Раньше у нее был огонь. С каждым шагом земля тряслась. Я вздрагивал, когда она будила меня среди ночи строкой слов на нитке йойо, снова и снова направляя ее мне в голову, пока я не вставал. Затем, в полусне, я подходил к своему компьютеру, и она двигала моими пальцами, пока я не поймал ритм, а затем отпускала его и позволяла мне летать вместе с ним. Затем, нажимая на последнюю точку, я кричал: «Чувак, я в порядке». Она стояла там в своей позе суперженщины и говорила, что ее работа здесь сделана. Затем лучшая часть. Она делала законченный поворот и исчезала с восходом солнца, как раз в тот момент, когда срабатывал мой будильник, чтобы я мог идти и бороться со своей дневной работой.

Раньше она качалась. Она была силой. Она была той, кто поднял ад, когда небеса стали слишком скучными.
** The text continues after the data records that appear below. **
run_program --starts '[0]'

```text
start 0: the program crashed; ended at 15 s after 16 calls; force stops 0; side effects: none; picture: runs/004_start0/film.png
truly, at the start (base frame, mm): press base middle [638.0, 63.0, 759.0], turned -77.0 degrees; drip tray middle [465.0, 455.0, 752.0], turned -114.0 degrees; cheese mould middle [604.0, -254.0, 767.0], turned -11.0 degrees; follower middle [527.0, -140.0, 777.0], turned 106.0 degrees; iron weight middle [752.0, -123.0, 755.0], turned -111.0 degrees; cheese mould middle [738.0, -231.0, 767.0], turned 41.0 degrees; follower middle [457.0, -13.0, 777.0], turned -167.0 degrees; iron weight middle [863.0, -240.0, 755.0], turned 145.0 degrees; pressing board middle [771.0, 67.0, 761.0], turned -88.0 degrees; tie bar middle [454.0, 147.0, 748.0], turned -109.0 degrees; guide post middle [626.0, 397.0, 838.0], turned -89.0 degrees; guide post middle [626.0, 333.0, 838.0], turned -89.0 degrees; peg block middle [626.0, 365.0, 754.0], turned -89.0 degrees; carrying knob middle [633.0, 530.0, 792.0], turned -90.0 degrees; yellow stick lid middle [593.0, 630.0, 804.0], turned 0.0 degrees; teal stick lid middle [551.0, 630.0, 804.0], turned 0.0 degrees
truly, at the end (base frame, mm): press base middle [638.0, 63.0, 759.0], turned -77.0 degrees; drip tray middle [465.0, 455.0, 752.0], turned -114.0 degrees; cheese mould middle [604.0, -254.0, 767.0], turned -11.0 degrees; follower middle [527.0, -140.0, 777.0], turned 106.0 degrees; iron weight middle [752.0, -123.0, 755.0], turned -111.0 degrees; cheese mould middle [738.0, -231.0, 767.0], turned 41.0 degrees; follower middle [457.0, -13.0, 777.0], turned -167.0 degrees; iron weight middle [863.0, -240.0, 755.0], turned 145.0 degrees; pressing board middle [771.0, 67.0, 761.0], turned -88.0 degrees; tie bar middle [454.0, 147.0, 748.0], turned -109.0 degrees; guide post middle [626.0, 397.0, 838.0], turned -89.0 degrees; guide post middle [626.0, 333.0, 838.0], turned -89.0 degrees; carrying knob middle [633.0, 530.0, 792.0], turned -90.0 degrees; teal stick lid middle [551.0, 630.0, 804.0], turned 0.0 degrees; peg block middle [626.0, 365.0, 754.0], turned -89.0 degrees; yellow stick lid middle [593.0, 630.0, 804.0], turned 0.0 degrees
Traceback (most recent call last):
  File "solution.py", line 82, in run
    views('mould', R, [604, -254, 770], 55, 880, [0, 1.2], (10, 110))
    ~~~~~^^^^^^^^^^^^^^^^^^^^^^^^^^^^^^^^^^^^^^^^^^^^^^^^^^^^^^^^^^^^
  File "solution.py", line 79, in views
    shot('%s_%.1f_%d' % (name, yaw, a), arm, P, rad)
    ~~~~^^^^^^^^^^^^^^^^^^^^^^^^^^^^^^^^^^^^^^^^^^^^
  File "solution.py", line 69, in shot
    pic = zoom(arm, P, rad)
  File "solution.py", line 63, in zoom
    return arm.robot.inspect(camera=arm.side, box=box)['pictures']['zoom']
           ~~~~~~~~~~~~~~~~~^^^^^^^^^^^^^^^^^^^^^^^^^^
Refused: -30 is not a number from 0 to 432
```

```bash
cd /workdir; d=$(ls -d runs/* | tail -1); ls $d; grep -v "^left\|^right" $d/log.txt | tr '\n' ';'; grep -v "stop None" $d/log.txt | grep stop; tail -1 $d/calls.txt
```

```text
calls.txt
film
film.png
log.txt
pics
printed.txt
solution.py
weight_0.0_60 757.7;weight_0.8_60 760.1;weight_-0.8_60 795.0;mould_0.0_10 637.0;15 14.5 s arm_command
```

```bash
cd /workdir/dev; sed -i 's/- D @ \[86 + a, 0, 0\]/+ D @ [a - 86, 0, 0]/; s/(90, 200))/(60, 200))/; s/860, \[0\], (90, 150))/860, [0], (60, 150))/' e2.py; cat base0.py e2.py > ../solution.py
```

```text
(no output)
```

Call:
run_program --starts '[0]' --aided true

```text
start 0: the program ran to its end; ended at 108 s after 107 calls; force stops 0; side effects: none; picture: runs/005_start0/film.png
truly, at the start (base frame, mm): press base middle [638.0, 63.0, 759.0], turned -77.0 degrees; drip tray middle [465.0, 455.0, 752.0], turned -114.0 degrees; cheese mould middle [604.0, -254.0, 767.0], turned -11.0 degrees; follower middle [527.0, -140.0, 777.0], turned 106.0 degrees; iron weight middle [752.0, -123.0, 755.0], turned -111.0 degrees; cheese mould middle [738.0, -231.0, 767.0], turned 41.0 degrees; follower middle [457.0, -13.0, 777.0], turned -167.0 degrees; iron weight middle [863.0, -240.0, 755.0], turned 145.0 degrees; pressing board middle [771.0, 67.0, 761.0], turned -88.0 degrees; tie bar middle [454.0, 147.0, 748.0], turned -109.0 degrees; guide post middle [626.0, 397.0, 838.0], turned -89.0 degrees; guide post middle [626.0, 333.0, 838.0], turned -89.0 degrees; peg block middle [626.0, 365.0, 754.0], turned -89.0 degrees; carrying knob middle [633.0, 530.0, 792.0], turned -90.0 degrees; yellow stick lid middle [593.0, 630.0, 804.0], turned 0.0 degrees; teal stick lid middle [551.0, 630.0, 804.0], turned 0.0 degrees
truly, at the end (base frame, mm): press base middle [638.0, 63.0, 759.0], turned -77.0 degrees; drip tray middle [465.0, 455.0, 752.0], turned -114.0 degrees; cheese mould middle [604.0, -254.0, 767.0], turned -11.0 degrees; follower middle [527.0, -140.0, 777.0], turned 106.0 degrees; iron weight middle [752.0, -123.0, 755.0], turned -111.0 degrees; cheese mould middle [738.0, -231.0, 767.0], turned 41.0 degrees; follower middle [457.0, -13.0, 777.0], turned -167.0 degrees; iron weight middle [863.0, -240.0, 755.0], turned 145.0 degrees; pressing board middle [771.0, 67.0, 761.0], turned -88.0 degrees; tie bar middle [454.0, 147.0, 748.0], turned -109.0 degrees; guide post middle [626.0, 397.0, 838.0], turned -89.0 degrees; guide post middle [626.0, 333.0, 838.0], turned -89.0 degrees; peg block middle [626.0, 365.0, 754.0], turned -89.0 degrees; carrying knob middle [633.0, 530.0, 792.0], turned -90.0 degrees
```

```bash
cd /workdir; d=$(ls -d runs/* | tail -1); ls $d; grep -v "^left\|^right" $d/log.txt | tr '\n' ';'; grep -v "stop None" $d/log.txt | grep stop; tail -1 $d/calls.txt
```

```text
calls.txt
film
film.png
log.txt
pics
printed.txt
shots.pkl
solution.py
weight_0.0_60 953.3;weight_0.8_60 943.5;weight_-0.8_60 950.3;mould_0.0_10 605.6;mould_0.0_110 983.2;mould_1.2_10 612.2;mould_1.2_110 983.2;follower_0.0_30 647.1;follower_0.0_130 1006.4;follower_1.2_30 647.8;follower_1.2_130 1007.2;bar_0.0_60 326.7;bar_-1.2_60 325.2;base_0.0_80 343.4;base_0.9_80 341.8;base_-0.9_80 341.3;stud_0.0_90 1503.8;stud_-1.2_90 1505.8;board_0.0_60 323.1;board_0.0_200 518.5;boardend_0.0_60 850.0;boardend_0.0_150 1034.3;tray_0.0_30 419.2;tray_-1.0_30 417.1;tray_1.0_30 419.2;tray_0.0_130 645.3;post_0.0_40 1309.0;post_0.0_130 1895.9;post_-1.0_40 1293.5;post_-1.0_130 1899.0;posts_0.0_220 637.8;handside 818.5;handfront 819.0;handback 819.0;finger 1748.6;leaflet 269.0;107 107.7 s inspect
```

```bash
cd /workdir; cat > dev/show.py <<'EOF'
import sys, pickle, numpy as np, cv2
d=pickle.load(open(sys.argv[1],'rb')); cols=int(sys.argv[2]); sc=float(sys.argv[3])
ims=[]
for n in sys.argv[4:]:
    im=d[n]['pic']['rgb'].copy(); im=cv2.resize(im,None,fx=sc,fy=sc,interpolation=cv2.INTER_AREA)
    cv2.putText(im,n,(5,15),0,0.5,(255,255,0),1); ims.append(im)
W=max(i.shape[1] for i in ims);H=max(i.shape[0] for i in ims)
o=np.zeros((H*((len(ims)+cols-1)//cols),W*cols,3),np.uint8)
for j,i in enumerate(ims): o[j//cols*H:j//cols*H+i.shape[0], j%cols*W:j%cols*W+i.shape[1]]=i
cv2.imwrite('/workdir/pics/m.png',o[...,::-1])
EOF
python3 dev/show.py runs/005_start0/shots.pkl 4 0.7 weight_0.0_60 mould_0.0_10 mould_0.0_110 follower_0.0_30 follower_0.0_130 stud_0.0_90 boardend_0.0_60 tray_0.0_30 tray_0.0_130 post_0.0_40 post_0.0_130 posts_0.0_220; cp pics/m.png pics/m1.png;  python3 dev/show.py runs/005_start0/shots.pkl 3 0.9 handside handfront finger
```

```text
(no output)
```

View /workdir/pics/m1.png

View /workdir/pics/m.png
А теперь вы навязываете ей болезнь Альцгеймера, заставляете ее молиться о измерении, чтобы она не трещала в собственном мозгу, пытаясь найти способы разбудить нас.

Она делает это простым для нас. Она выбрасывает слова «кошка» и «шапка» и просит рифмующееся двустишие. Что мы делаем? Мы просим экран показать нам симпатичный клип с кошкой, играющей со шляпой, а затем просим его сказать нам, что мы должны чувствовать по этому поводу, и содрогаемся от покалывания воспоминаний, когда он говорит нам сказать «ооо». Это ошеломляющее содержание, которое мы сейчас представляем нашему взору. Фейковые новости больше не интересны. Никаких правительств, никаких постановлений, никаких законов, только те, которые приручили наш разум, чтобы двигаться с минимальной скоростью, чтобы мы сидели прямо на наших игровых стульях.

Я просыпаюсь посреди ночи, думая, что слышу, как она идет. Я встаю, включаю свет, подхожу к своему старому компьютеру, верный старомодному стилю размышлений, и жду. Кавафис ждал, пока варвары все исправят, я жду, пока моя муза надерет поэтической заднице.

Она не приходит.

Что я должен делать? Должен ли я принести доску для спиритических сеансов? Должен ли я связать себя, погрузиться в воду, чтобы вызвать в воображении какие-то вибрации старого волшебника, который поразил своим побегом, и подтолкнуть других действовать так, как будто мы все еще можем выбраться из этого плоского существования с некоторыми прыжками и прыжками на нашем пути из леса?

Панировочные сухари там, если вы хотите посмотреть. Файлы cookie все еще там, чтобы найти нас и убедиться, что окурки учитываются. Желтый всегда был цветом нашего пути к творению, но слишком многие из вас слишком долго игнорировали его, из-за чего он стал бледно-желтым, а затем белым. А сейчас мы живем в больнице и все наши мысли на аппарате жизнеобеспечения.

Я продолжаю менять направление в своем письме, простите меня, это было давно.

Это первый раз, когда я делаю это без ее поддержки, поэтому постарайтесь передать чувство доброты. Я пишу свой путь к революции, к пробуждению себя от того, что, как мне хочется верить, является кошмаром. Ой, прищипка не работает.

Она все еще там, плачет, искажается, считает пальцы, чтобы убедиться, что она все еще здесь. Похлопайте со мной, чтобы сохранить ей жизнь, или позвоните в колокольчик, чтобы дать ей крылья и освободить ее.

Мы все равно ее больше не заслуживаем.

Может быть, лучше избавить ее от страданий и позволить нам кататься в наших пурпурных солнцезащитных очках в свободном от сбоев, отупляющем мире.